Design Cohort study.

Setting 20 countries worldwide participating in the ADVANCE (Action in Diabetes and Vascular Disease: Preterax and Diamicron modified release Controlled Evaluation) trial.

Participants 11 140 patients with type 2 diabetes aged ≥55 years and in cardiovascular risk at the time of randomisation.

Primary and secondary outcome measures Major cardiovascular events (death from cardiovascular disease, non-fatal stroke or non-fatal myocardial infarction (MI)), all cardiovascular events (major cardiovascular event or peripheral arterial disease or transient ischaemic attack), and all-cause mortality. Secondary outcome measures were major coronary events (fatal and non-fatal MI), major cerebrovascular events (fatal and non-fatal stroke), nephropathy (new or worsening renal disease), and all cancer.

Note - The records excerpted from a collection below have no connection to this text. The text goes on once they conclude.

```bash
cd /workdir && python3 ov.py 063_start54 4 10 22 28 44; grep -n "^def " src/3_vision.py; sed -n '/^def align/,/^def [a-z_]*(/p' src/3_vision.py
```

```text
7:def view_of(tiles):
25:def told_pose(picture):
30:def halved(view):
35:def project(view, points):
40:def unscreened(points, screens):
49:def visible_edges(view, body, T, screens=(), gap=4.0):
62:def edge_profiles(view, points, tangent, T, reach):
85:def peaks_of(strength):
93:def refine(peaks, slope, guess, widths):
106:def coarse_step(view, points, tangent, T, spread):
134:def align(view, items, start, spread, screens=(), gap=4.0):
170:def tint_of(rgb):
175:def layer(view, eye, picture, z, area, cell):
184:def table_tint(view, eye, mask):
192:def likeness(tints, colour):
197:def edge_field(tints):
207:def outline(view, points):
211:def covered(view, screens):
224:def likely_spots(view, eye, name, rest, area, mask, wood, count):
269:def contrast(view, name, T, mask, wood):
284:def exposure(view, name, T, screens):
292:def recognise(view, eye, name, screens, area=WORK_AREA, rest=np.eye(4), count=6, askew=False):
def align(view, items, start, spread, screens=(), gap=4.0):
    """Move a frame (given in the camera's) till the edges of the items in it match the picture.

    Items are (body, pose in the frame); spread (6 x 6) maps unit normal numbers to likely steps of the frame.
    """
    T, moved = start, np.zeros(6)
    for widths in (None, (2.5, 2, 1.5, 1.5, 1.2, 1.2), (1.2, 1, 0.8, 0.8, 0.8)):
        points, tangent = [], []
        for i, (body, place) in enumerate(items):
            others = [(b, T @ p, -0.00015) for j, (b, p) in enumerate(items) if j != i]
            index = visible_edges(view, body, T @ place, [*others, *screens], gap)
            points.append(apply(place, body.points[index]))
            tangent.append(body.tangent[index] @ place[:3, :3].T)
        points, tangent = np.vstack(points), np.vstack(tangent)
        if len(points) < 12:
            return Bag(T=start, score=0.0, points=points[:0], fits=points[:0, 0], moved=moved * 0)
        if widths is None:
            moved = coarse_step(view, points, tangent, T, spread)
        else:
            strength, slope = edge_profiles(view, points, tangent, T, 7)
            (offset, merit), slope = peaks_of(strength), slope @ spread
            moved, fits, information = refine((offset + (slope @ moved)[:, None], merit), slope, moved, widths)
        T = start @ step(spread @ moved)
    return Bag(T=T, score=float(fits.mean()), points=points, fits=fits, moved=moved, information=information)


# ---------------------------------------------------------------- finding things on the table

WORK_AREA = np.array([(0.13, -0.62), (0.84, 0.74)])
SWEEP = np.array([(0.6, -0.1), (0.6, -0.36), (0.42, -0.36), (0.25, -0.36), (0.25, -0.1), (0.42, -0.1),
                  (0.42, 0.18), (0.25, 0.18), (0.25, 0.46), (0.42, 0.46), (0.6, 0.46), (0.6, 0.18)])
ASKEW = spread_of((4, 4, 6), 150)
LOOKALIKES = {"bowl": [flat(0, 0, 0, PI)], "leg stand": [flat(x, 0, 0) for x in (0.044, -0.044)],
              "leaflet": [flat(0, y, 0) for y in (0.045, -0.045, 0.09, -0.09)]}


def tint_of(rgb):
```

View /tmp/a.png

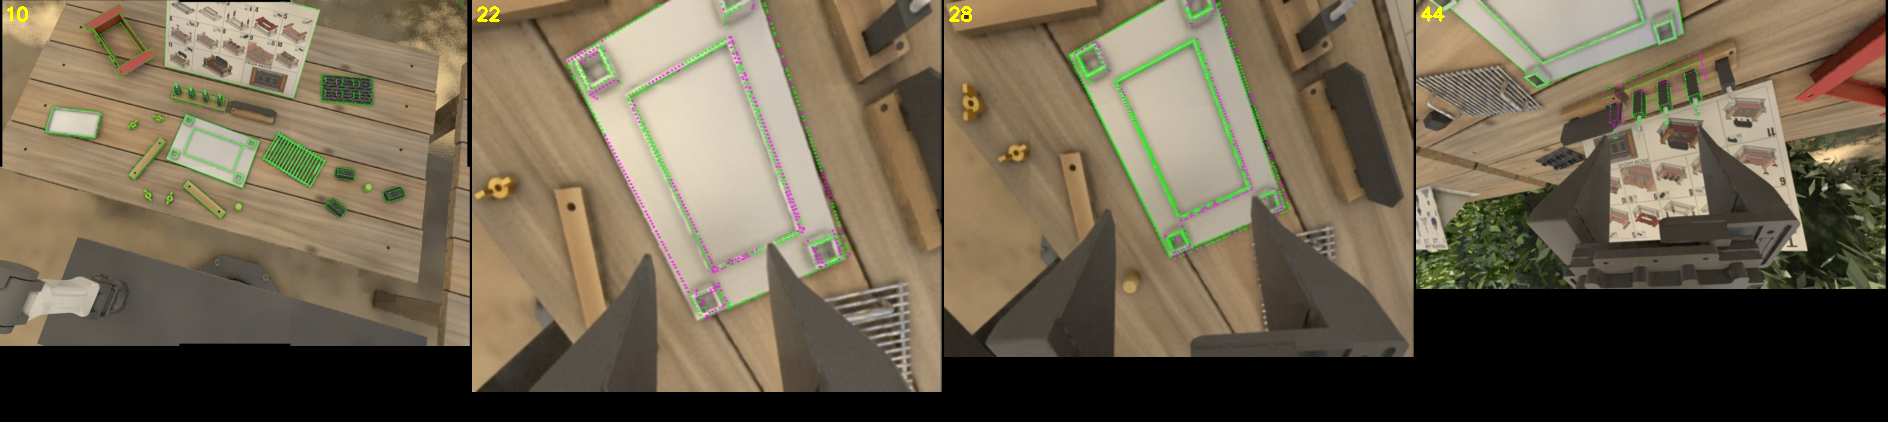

Results At baseline, 6466 (56% women) participants were never-smokers, 1550 (28% women) were daily smokers and 3124 (21% women) were former smokers. Median follow-up time was 5 years. In Cox regression models after multiple adjustments, compared with never smoking, daily smoking was associated with increased risk of all primary and secondary outcomes with the exception of major cerebrovascular disease. Only for major coronary events was there any evidence of a stronger effect in women than in men (ratio of the adjusted HRs women:men; 1.64 (0.83 to 3.26) p=0.08). For all other outcomes considered, the hazards of smoking were similar in men and women. Quitting smoking was associated with a 30% reduction in all-cause mortality (p=0.001) in both sexes.

Conclusions In individuals with diabetes, the effects of smoking on all major forms of cardiovascular disease are equally as hazardous in women and men with the possible exception of major coronary events where there was some evidence of a greater hazard in women.

Trial registration number NCT00145925.